Entre as doenças que podem aparecer no exame oftalmológico completo está o retinoblastoma, o câncer mais comum na retina. A enfermidade é muito rara, mas pode resultar em perda da visão do olho, perda do globo ocular e, como se trata de um câncer agressivo e com grande capacidade metastática, risco de vida. “É uma doença das células da retina que acontece de forma congênita, em sua maioria de origem genética, que pode ser detectada nos primeiros exames oftalmológicos. Por isso, a importância do teste do olhinho e demais exames de rotina a partir dos 6 meses de vida”, explica o Dr. Stangler.

Sobre o uso de telas, o Dr. Stangler afirma que a relação entre a exposição a telas e o desenvolvimento ou progressão da miopia está sendo amplamente estudada na oftalmologia. “Em grande parte, porque o uso excessivo de telas muitas vezes substitui atividades ao ar livre com exposição solar, e isso tem sido apontado como fator prejudicial. Contudo, ainda não existe um consenso científico firme sobre essa questão. De qualquer forma, muitos oftalmologistas tendem a recomendar o uso moderado de telas, ponderando os possíveis riscos e benefícios dessa prática”.

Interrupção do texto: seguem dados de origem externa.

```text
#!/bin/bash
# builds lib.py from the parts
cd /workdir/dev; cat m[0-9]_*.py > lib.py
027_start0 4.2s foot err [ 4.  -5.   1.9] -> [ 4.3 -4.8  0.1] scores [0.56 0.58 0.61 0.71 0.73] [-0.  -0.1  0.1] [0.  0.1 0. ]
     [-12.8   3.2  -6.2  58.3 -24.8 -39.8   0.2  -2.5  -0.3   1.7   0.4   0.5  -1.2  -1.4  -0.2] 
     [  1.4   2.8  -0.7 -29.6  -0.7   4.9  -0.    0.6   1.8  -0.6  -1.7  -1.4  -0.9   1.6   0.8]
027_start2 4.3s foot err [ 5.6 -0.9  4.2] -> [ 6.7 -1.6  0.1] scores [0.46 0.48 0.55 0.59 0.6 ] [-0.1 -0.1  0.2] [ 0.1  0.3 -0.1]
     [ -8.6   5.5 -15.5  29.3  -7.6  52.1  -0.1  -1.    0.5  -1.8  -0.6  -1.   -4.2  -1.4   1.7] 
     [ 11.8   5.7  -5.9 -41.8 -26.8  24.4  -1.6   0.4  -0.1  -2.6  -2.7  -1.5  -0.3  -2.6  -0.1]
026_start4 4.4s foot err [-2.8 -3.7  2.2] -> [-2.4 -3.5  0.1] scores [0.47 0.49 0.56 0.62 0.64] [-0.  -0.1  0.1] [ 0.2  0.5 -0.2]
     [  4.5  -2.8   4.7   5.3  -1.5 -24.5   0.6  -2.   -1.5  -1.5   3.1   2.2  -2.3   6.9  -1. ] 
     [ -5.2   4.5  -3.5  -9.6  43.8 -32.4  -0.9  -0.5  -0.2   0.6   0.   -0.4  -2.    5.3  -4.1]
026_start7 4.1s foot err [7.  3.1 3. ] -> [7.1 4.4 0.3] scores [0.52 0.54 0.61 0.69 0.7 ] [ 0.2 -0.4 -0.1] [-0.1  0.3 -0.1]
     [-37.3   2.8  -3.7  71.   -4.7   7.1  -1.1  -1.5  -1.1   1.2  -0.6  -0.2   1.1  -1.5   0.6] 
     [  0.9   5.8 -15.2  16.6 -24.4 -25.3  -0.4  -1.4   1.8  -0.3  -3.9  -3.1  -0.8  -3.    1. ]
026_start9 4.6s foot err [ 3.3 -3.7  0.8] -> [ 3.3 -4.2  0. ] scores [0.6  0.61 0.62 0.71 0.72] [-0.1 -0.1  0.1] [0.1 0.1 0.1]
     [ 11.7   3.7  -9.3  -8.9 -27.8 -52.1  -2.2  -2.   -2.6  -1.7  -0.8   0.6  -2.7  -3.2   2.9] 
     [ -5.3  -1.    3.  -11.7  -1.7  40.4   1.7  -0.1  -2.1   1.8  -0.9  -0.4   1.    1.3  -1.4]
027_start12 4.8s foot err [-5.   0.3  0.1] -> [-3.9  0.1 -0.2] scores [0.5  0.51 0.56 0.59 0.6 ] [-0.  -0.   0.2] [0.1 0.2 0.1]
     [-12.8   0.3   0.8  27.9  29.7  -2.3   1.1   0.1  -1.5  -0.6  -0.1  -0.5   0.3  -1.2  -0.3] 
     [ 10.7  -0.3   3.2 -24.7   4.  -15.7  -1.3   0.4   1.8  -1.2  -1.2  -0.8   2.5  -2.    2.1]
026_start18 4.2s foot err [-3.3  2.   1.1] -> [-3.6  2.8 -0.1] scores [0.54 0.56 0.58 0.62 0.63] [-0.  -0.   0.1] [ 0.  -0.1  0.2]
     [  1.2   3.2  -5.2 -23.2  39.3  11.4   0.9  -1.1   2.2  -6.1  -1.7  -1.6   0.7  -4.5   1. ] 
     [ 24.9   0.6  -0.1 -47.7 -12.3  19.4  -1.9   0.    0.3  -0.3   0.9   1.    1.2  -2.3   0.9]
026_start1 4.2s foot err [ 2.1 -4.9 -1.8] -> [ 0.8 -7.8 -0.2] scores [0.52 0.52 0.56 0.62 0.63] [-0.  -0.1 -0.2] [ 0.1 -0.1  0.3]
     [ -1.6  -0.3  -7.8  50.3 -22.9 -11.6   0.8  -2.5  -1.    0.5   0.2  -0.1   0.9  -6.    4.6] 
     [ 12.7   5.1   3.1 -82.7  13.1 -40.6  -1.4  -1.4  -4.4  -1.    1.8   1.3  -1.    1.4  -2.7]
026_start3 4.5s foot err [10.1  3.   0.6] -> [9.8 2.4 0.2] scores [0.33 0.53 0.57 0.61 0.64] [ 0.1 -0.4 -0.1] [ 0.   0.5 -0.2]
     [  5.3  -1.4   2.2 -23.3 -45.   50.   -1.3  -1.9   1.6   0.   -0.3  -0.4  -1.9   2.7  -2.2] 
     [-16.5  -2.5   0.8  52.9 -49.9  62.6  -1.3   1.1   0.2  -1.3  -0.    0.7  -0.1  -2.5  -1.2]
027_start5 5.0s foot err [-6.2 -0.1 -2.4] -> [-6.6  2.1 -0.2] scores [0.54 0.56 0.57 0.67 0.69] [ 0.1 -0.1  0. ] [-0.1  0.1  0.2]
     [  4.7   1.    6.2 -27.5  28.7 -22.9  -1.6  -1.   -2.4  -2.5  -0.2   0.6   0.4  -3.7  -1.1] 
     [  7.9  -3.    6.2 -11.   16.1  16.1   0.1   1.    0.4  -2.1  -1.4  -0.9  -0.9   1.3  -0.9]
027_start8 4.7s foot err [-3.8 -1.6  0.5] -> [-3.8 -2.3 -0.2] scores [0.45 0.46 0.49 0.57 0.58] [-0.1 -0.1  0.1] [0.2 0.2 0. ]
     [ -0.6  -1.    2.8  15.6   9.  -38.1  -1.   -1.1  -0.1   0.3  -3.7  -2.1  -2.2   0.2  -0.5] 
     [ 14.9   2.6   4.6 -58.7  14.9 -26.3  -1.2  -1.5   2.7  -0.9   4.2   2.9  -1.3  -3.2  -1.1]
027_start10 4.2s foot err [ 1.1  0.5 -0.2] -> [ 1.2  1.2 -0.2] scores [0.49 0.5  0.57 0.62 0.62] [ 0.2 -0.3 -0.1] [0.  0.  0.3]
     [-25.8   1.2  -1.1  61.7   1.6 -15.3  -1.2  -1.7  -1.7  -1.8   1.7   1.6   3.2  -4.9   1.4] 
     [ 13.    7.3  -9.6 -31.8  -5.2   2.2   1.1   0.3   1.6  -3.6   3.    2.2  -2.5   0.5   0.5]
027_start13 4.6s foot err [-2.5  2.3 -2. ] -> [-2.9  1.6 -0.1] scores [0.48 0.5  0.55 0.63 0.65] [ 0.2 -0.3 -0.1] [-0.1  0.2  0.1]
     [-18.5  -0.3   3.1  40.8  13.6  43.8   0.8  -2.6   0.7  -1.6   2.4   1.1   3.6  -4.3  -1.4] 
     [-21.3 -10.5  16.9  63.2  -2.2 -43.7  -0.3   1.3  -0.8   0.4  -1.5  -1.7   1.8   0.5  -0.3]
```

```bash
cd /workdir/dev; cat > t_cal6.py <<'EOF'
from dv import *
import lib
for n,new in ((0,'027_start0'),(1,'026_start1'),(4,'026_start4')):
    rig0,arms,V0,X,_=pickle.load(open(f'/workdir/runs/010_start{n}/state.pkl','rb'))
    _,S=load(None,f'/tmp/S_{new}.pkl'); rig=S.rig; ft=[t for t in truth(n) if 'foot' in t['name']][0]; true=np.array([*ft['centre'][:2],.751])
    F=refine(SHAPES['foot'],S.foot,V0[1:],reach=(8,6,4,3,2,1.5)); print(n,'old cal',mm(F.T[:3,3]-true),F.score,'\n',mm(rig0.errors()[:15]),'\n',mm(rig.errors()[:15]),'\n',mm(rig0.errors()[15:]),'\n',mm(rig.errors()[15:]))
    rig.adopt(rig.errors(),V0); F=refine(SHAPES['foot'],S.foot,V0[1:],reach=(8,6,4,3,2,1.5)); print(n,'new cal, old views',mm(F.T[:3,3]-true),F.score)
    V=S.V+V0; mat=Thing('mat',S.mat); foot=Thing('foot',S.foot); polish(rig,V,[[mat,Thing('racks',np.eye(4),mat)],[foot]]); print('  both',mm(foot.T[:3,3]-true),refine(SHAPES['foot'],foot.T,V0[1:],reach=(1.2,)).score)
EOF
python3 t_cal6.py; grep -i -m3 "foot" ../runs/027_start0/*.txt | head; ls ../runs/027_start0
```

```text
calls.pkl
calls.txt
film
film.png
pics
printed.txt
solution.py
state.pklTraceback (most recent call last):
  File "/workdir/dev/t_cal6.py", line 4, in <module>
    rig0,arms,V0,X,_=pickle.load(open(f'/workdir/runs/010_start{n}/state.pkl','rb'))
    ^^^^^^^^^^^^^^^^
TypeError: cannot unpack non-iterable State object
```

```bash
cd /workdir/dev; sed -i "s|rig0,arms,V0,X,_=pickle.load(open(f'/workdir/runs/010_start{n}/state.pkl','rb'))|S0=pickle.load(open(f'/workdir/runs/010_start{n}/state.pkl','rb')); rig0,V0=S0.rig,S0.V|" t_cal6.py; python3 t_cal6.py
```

Já a Sociedade Brasileira de Pediatria (SBP) desaconselha o uso de telas por parte dos bebês, devido a perturbações do desenvolvimento cognitivo e social. Segundo a SBP, o limite de tempo para as crianças estarem em contato com esses aparelhos são determinados pela faixa etária, sempre com supervisão. Menores de 2 anos: nenhum contato com telas ou videogames; dos 2 aos 5 anos: até uma hora por dia; dos 6 aos 10 anos: entre uma e duas horas por dia; dos 11 aos 18 anos: entre duas e três horas por dia.

Para ajudar a reduzir o uso de computadores e celulares pelas crianças, é importante criar rotinas diárias. Isso significa ter horários estabelecidos para dormir, brincar ao ar livre e fazer outras atividades. Muitas vezes as crianças, e até alguns adultos, não percebem quando estão usando seus dispositivos por muito tempo. Isso pode atrapalhar hábitos saudáveis, como usar o celular durante as refeições, durante os estudos, durante atividades sociais ou mesmo perturbando a higiene do sono na hora de dormir. De acordo com o oftalmologista, “o celular é uma ferramenta útil, estimulante e poderosa. Mas é essencial usá-lo de forma positiva, sem criar dependência”.

Desta forma, com cuidados de prevenção desde a mais tenra idade, é possível oferecer às nossas crianças uma saúde visual além da boa visão. O Hospital Banco de Olhos São Pietro conta com toda infraestrutura de equipamentos e profissionais habilitados ao atendimento da primeira infância, incluindo especialistas na área da retina, com competência e expertise em diversos diagnósticos. É crucial seguir de perto as orientações médicas e cuidados regulares de acompanhamento para garantir o melhor resultado possível.